The start of the second quarter did little to reverse the slide in commercial property prices in the past year or so, but small signs of improvement emerged.
While CoStar Group’s U.S. composite price indices fell in April, transaction activity picked up, the average deal size increased and the amount of time properties stayed on the market began to shrink.
All are indicators that suggest liquidity may be returning to the market, according to CoStar’s Commercial Repeat-Sale Indices that track when a previously sold property trades hands again in a process called a repeat sale.
The number of repeat sales in April picked up over March, increasing from 942 to 1,041. The average deal size also grew in April.
Investment-grade sales volume was up 14.2% in April over the prior month with a total of $4.2 billion, while the general commercial sub-index of small-dollar deals increased 12.9% to $3.1 billion, according to the report.

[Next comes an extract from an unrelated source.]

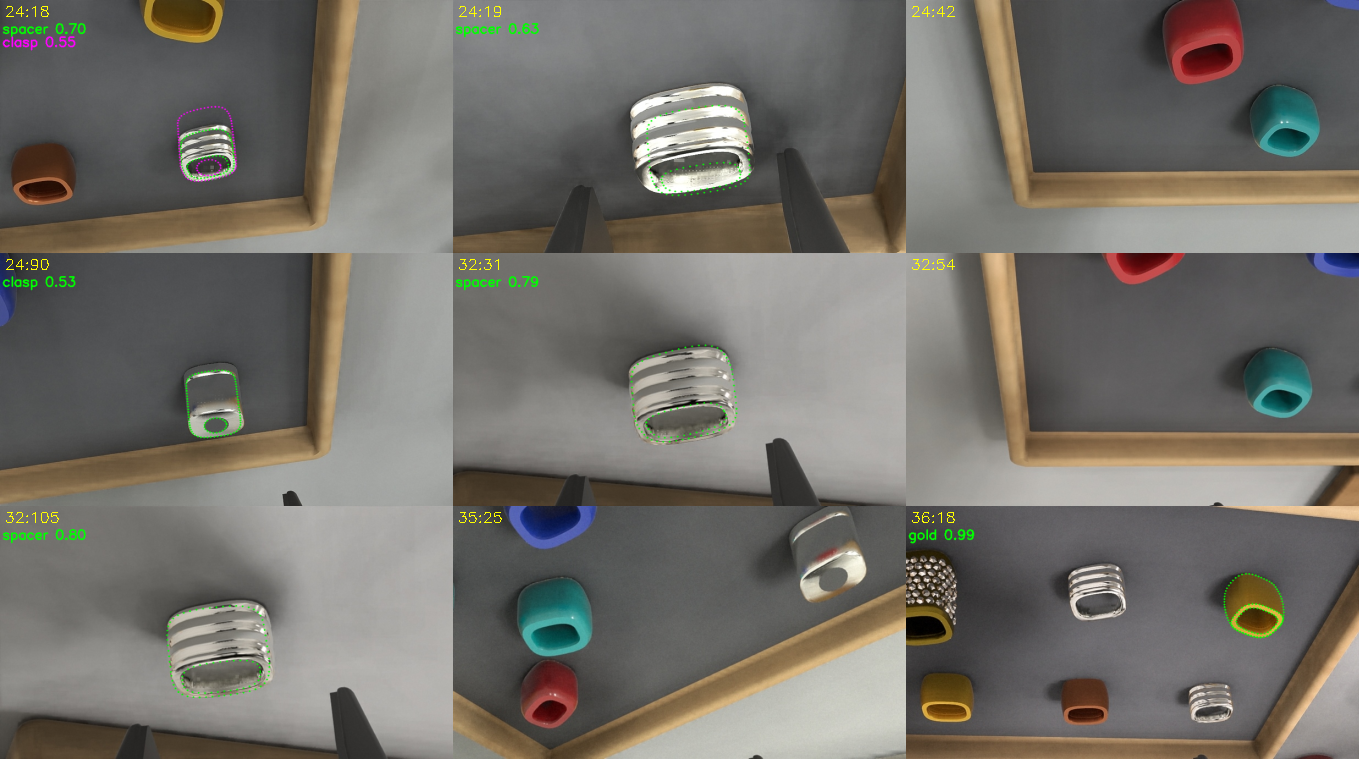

“This suggests that larger players are starting to make acquisitions, starting with smaller bets,” said Chad Littell, national director of U.S. capital markets analytics for CoStar and author of the CCRSI report.
Listed properties for sale have also been on the market for fewer days. The average time on the market for priced listings fell 8.4% in the 12 months ended in April.
In addition, the sale-price-to-asking-price ratio narrowed 2 basis points to 93.3%, showing buyers and sellers may be coming closer together in pricing expectations, according to Littell.
Meanwhile, the share of properties withdrawn from the market fell 4 basis points to 25.4% during the 12 months ended in April. This is another hopeful sign that sellers could be expecting better outcomes, according to the report.
But while trends are moving in a positive direction, overall pricing has not reversed course.
The value-weighted U.S. composite index, reflecting large property sales common in major cities, declined for the eighth consecutive month by dropping 1.4% in April from March. The index was down 10.9% in the 12 months ended in April, and it was off by 21.2% from the July 2022 all-time high.
Meanwhile, the equal-weighted U.S. composite index, showing the more numerous, lower-priced property deals typical in small markets, dipped 0.3% lower in April from March. The index increased 1.6% in the 12 months ended in April and was 1.1% below the September 2023 all-time high.
“The divergence between the smaller tertiary market deals and the larger primary market deals illustrates the impact of debt on the capital structure as Treasury yields climbed more than 60 basis points since the recent lows in December 2023,” Littell said.
Smaller-dollar sales are seeing a higher percentage of all-cash deals and thus more narrow price fluctuations tied to interest rates, Littell said.